April issue 2013

By | Here and Now | Published 12 years ago

Elia Kazan brought Tennessee Williams’ Pulitzer Prize winning stage play A Streetcar Named Desire to the big screen in 1951. Williams was known for exploring themes of class, the diminishing status of the American south, the burden of appearance and human nature’s proclivity for cruelty through a cast of eccentric, yet vulnerable, female protagonists. These flawed women, often objects of ridicule and contempt, are also laid bare as sympathetic figures who are intelligent, sensitive and who often battle to maintain a facade of strength.

Blanche DuBois (Vivien Leigh), despite what her name may suggest, is a woman in the shadows. A Southern belle obsessed with her appearance and once high social status, she has a penchant for long baths and luxury.

The film begins with Blanche moving into her sister, Stella’s (Kim Hunter) home. Blanche straightaway looks down on Stella’s working class “Polack” husband, Stanley (Marlon Brando), questioning her sister’s choice of a man who is “common,” “vulgar” and “a bit on the primitive side.” Stanley is a menacingly handsome yet brutish young man who says and does what he wants, never veiling his words or intentions. He yells, smashes plates against the wall and even beats his wife in one scene, only to turn into a weeping mess soon after, begging her to return to him. He sees Blanche as an intruder who is sabotaging his relationship with Stella. Blanche’s hypocrisy, delusions and sense of superiority infuriate him. He raises suspicions as to how Blanche can afford such ‘luxuries’ (not quite, as the fur is fake and the “tiara for an empress” is made of rhinestone) on a meagre teacher’s salary.
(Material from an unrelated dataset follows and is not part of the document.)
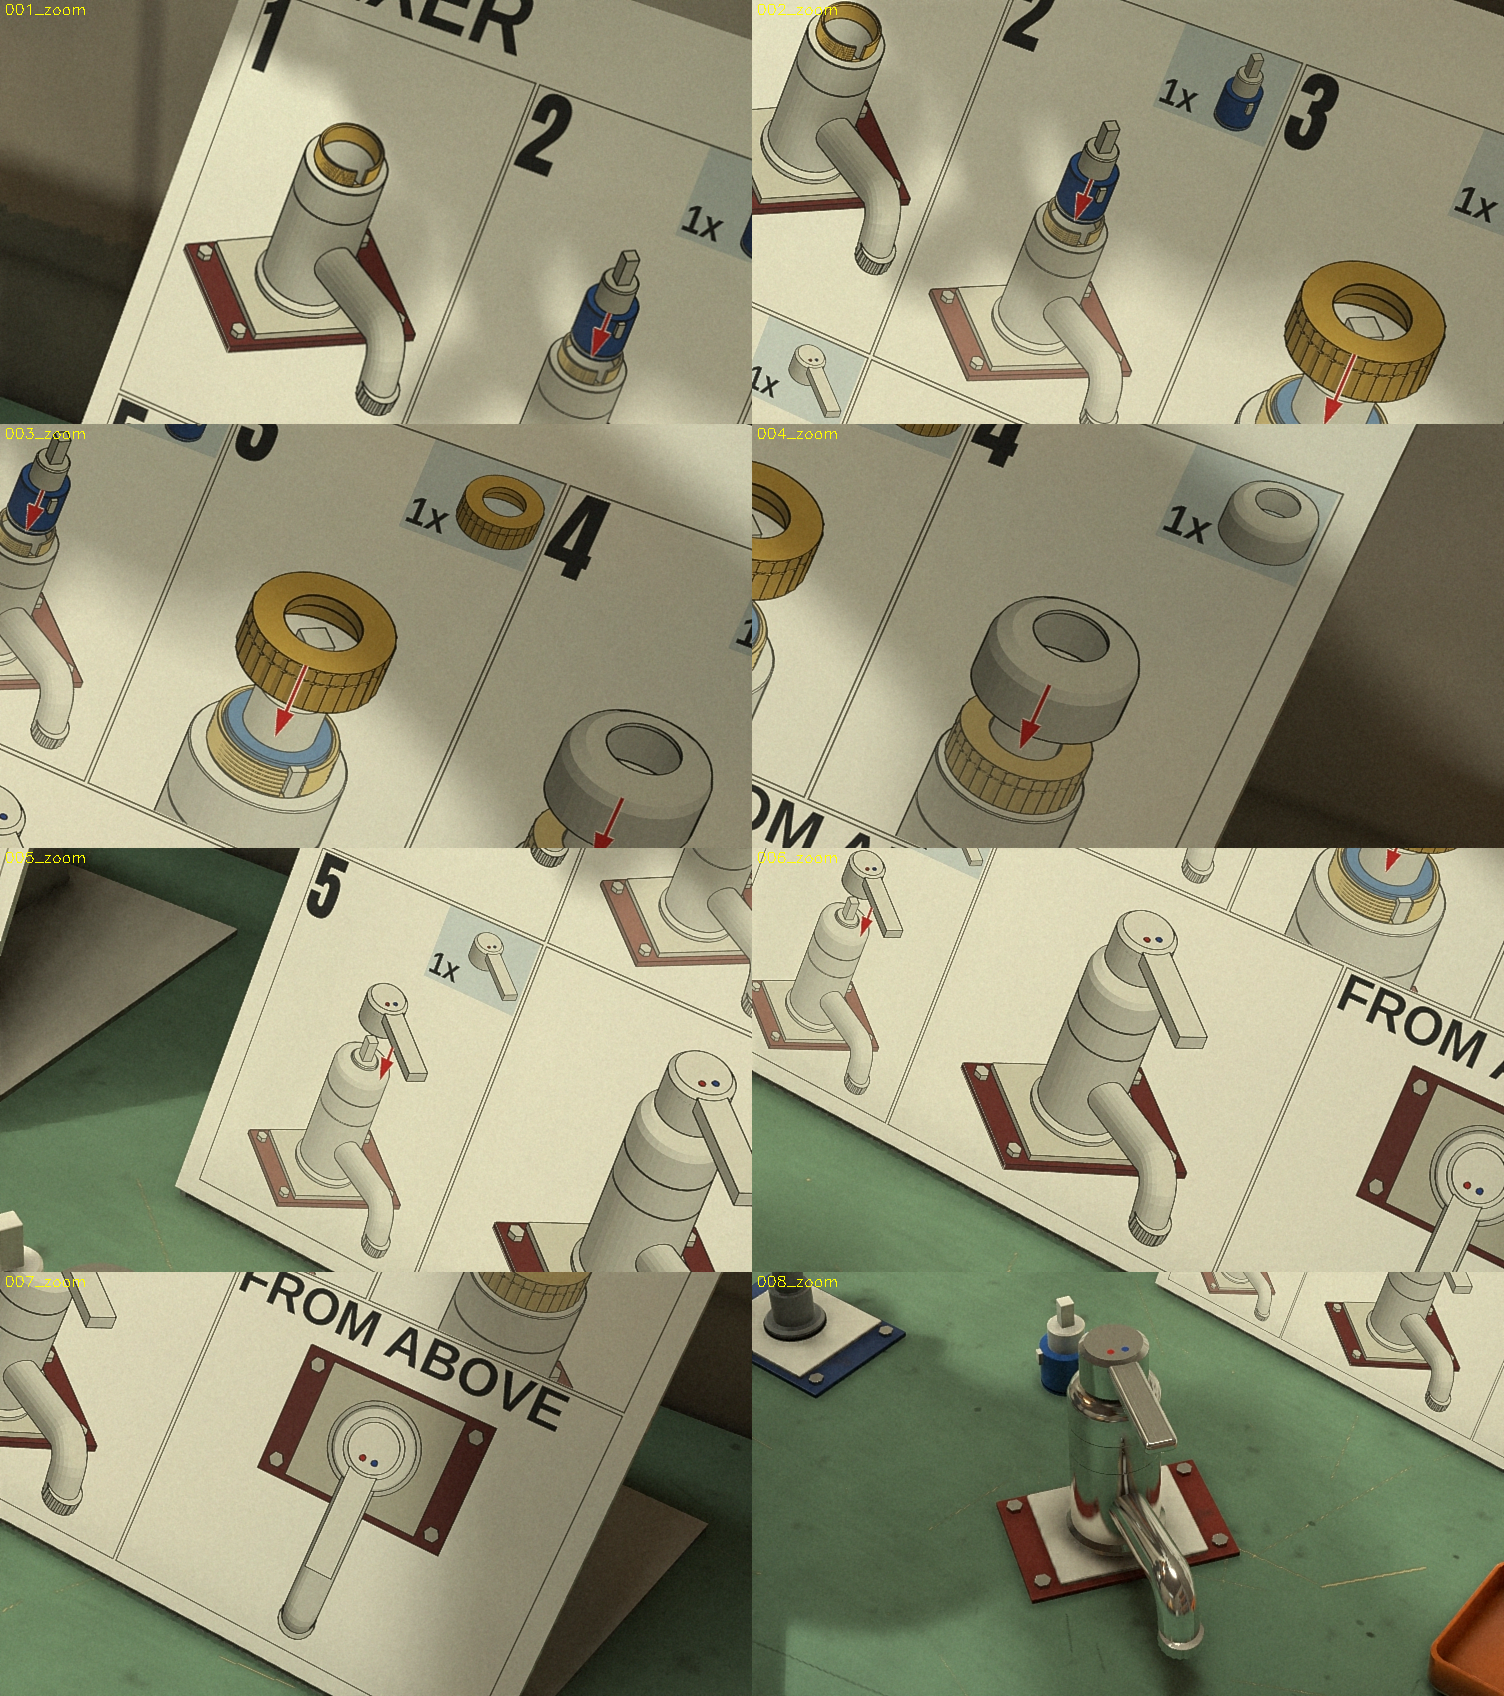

Mitch, Stanley’s friend who wants to marry Blanche, tranforms from a bumbling and infatuated suitor to a vicious opportunist upon discovering her less than chaste nature. After condemning her as “not clean enough” to introduce to his mother, he proceeds to make advances on her.

As flawed as Blanche may be, audiences are sympathetic towards her. We realise that she is a victim who cloaks the realities of her life with innocent and almost child-like fantasies in order to survive in a male-dominated, judgmental and harsh world. Stella, enamoured by Stanley’s rough and callous ‘masculinity’, but loyal to Blanche, remarks, “Nobody, nobody, was tender and trusting as she was. But people like you abused her, and forced her to change.”

The final scene, where Stanley rapes an intoxicated and exposed Blanche, is the ultimate act of humiliation and brutality that leads to her mental breakdown. As she is being escorted by an old doctor (presumably to a psychiatric ward), she addresses him with a broken smile saying, “Whoever you are, I have always depended on the kindness of strangers” — her final words in the film.

In her Oscar-winning role, Vivien Leigh proved that she was by far one of the finest actresses to grace the silver screen. It is difficult to imagine anyone else play the neuroticism and fragility of Blanche more convincingly. Brando, who also got an Oscar nomination for this film, shot to fame with audiences and critics alike with his powerful breakthrough performance.

The writer is a journalist and former assistant editor at Newsline.